Introducing The World’s Largest Trading Bloc: The European Union

 

In the aftermath of a devastating World War II, six countries (Belgium, France, Germany, Italy, Luxembourg and the Netherlands) came together in 1951 to pool their coal and steel production, and to form the European Coal and Steel Community (ECSC). The six decided it was better to work together to build their countries, rather than fighting each other to protect it. The ECSC was a deliberate attempt to make conflict between former adversaries not only unlikely, but structurally impossible.

Seventy-five years later, the ECSC has transformed into a European Union (EU) with 27 Member States, uniting roughly 450 million people in the largest trading bloc in the world, and the world’s biggest exporter of manufactured goods and services. The EU gradually developed a single market, a Customs Union, and a common currency, the Euro, used by 21 of its Member States. The economic community shaped formal political and security structures, including a diplomatic service with 144 EU Delegations and offices located around the world, including Ghana.

Delegations serve as EU “embassies”, representing the bloc’s interest and working with governments to implement policies and shared priorities. They are typically responsible for political dialogue with host governments, and advance the collective interest of the European Union, and its member states.

The EU offers investment collaboration, trade facilitation and business development, promotes public diplomacy and multilateralism to achieve common goals, and provides development support.

The EU Delegation to Ghana

The EU Delegation to Ghana convenes 10 Member States (Austria, Czechia, Denmark, France, Germany, Hungary, Italy, Malta, Netherlands, and Spain) represented in Accra, as well as 12 members accredited to Ghana from abroad. Our work extends to public diplomacy and outreach, engaging directly with Ghanaian educational institutions and youth on a variety of topics, ranging from youth inclusion, governance and security, to the green and digital transitions, Erasmus+ scholarships and Horizon Europe research cooperation.

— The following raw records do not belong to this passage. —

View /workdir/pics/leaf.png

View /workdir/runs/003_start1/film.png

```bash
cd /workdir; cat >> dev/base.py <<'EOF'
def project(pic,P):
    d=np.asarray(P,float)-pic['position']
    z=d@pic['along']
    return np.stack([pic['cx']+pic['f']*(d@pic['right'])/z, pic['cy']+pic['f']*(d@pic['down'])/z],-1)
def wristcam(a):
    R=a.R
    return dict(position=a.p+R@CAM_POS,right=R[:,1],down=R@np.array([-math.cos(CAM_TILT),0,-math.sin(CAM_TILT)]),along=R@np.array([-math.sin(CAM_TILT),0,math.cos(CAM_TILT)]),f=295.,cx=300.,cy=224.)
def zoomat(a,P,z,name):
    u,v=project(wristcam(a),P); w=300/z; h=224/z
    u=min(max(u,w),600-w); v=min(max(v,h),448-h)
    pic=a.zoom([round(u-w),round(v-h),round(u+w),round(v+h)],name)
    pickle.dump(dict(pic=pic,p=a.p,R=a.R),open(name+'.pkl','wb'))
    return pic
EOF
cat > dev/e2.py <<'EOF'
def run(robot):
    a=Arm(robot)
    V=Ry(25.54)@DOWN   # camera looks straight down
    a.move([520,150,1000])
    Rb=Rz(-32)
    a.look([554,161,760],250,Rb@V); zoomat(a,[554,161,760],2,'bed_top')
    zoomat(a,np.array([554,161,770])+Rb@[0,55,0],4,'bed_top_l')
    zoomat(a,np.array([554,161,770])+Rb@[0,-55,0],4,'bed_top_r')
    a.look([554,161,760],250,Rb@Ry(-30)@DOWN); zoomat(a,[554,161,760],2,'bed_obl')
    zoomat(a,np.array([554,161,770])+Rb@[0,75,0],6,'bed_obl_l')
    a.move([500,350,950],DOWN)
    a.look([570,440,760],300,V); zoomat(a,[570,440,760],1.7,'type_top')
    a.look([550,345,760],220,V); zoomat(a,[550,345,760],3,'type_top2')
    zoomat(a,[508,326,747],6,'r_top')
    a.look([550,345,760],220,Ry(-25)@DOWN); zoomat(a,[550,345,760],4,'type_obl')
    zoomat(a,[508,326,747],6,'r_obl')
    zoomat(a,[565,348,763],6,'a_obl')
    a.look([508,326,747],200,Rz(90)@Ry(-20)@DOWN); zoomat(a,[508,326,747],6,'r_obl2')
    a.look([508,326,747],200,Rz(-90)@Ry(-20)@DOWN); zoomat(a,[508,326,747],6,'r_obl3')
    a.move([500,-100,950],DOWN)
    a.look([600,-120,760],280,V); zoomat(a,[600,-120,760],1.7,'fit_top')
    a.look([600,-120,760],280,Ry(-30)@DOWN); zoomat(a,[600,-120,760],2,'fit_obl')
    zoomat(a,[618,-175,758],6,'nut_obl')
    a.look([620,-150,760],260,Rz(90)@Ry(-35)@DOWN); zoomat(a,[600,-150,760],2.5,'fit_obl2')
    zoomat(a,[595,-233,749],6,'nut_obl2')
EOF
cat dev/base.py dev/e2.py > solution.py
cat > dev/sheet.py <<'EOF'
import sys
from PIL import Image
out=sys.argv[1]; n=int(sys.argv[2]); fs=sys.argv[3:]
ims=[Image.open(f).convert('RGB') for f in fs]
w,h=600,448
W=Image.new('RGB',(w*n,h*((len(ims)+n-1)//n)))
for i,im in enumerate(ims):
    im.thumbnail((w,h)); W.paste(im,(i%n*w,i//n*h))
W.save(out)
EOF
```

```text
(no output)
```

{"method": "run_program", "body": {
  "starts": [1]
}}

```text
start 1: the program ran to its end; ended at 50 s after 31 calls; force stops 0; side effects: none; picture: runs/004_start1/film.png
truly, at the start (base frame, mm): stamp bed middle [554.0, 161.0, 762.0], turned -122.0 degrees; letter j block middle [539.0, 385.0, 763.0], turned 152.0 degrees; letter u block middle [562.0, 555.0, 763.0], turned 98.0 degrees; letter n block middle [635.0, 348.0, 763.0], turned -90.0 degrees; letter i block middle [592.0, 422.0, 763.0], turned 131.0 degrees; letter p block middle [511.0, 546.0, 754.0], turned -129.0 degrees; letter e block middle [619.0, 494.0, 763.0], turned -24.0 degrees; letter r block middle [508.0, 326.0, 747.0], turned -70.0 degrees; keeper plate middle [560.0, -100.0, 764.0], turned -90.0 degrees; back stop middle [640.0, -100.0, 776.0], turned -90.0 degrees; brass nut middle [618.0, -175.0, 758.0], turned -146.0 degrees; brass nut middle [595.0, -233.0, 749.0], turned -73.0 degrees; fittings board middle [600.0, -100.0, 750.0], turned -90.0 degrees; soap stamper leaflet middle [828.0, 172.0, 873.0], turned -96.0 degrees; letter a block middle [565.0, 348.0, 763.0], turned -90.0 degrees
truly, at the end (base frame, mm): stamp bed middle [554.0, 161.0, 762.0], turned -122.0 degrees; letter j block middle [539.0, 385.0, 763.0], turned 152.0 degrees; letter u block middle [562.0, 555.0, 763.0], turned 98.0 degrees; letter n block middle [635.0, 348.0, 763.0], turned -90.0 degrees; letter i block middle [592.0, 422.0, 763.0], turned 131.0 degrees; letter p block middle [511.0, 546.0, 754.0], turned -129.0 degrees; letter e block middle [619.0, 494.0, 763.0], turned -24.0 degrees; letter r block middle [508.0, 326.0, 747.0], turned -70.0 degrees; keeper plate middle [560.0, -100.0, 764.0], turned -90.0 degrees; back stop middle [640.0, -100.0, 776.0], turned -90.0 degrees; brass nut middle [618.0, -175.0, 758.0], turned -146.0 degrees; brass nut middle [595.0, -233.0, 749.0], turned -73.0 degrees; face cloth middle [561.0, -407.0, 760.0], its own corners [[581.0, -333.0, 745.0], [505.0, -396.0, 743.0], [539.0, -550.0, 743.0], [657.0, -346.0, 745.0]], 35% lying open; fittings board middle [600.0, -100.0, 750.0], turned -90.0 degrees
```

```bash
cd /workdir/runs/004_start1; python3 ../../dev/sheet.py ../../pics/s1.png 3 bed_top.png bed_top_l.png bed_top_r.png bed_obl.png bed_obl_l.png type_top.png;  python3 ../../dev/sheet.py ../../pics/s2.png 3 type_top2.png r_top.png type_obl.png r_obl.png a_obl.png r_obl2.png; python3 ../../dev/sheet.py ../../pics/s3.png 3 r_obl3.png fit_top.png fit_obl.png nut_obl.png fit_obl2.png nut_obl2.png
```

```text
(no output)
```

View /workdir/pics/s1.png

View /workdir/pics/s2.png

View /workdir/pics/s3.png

This year, the Delegation of the European Union to Ghana commemorates 50 years of physical presence in Ghana. In recent years, the EU’s role in Ghana has become less focused on development support, to become increasingly political. The EU remains Ghana’s number one development partner, but also its number one investor, number one trade partner, and increasingly, the number one security partner.

Under the Ghana-EU Interim Economic Partnership Agreement (iEPA), the European Union guarantees permanent, duty-free, and quota-free access to its market for all Ghanaian goods with total trade between the EU and Ghana currently at EUR 7.1 billion. 2025 saw a 23% increase in Ghanaian exports to the EU, resulting in a Ghanaian surplus in our trade relations.

Guided by its Global Gateway Strategy, Team Europe’s flagship infrastructure and investment financing offer, with EUR 1 billion allocated to Ghana, the European Union is working with Ghana to implement projects spanning transport infrastructure, local vaccine production, sustainable energy and digitalisation, education and skills development priorities. We aim to increase investment levels even further, helping Ghana towards a more attractive business climate.

The EU has provided more than EUR 100 million in security and defence equipment, training and programming, aimed largely at strengthening Ghana’s security institutions against the spill-over of violent extremism from the Sahel, alongside continuing cooperation on maritime security in the Gulf of Guinea.

This strong collaboration has been sealed through a landmark Security and Defence Partnership, signed earlier this year by Ghana’s Vice President, Professor Jane Naana Opoku-Agyemang, and the EU’s High Representative for Foreign Affairs and Security Policy, Kaja Kallas. The partnership agreement makes Ghana the first African country to join this strategic arrangement with the European Union.

Priorities for the Future

The partnership between the EU and Ghana is one of shared interests, and mutual respect. Ghana is valued as a stable democracy in West Africa with genuine credibility in regional diplomacy and peacekeeping, a status that matters more, as competition for influence on the continent intensifies.

Russia’s illegal aggression in Ukraine, at Europe’s doorstep, has further catalysed our interest-driven foreign policy. Now that Russia is losing—running out of men for the war and for the economy—the European Union will only sustain its interest-driven policy. This won’t affect EU-Ghana relations, as EU and Ghana interest are already aligned.

The EU frames its ambitions in Ghana not as a demand for alignment but as an invitation: it does not ask Ghana to choose between partners, only to build equal partnerships around interests both sides already share: regional security, economic growth, democratic values, the green and digital transitions, and a rules-based multilateral order.

As the EU celebrates fifty years of cooperation, we reaffirm our commitment to working together for the next fifty years and beyond with Ghana.